From the far right-turning lane.

Into which he has pushed.

Scraping two cars, including Andrew's.

His Excellency U-Turns in front of the two cars going straight, and, goaded beyond endurance, Andrew does what I in fact did when the police came for me (see Arrested & Arepas below).

He gives the guy the finger.

Now Andrew does not have Mohammed Abbas out there protecting him. Andrew gets called into the police station. Police giggle. Until Mr, or should that be Sheikh, I'm so sorry Sir, Al Thani arrives.

Al Thani: He disrespected me.




Cars, buses & trucks disrespecting each other.

Yes. It has been a long hard 3 years. I am really glad to be going. Because whatever you hear to the contrary, Qatar does NOT share a history with the other Gulf countries.

Much love,

Simone, Chronicler of Qatar

PS: With some poetic licence, the source of my historical information was:

Crystal, J. (1986) Patterns of state-building in the Arabian Gulf, Kuwait and Qatar. PhD Thesis. Harvard University, Retrieved 1 March, 2009, from ProQuest 5000 database.

Comments

  1. Simone ,
    the Arabic writing which is written on the car isn't what you're thinkin about "I'm Qatari get out of my way"

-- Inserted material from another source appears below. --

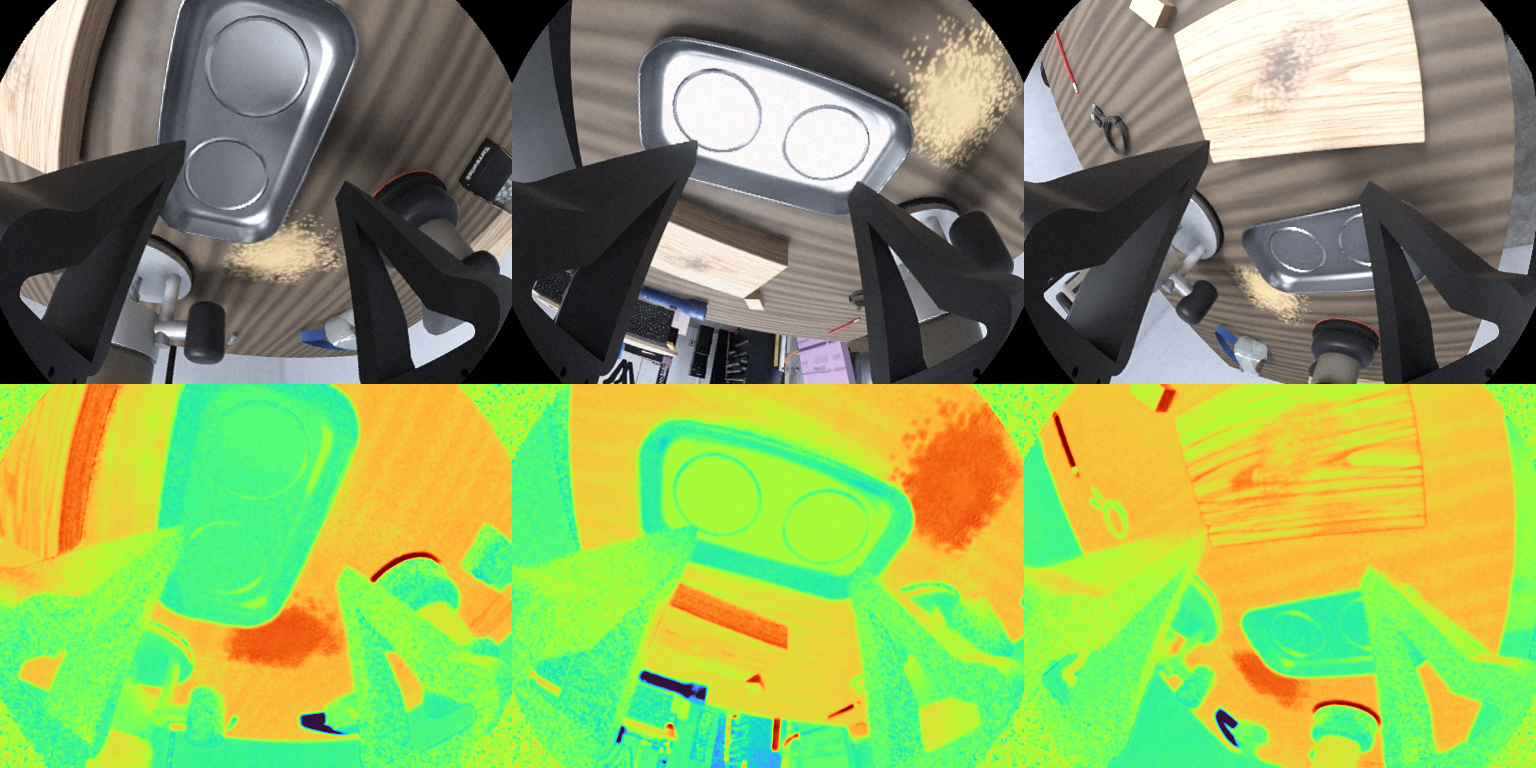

    However , the writing means (god bless you sheiq Hamad (Amir) )
    with the picture of the sheiq and there is a flag of a country around the picture but isn't recognized .
    maybe it is Palestine's Flag .

    Some Qatari people Do that(pride of being Qataris in that unnormal way) but it Doesn't mean that all of them do
    it.

    Regards ,
    A Reader of ur Blog

    ReplyDelete
  2. Dear Optimism

    You are absolutely right of course - but you must know that I am somewhat prone to exaggeration in this blog!!!

    And, unfortunately, the rock-throwing, chasing, homicidal incidents described in this blog did really happen - no exaggeration. And certainly not only to me!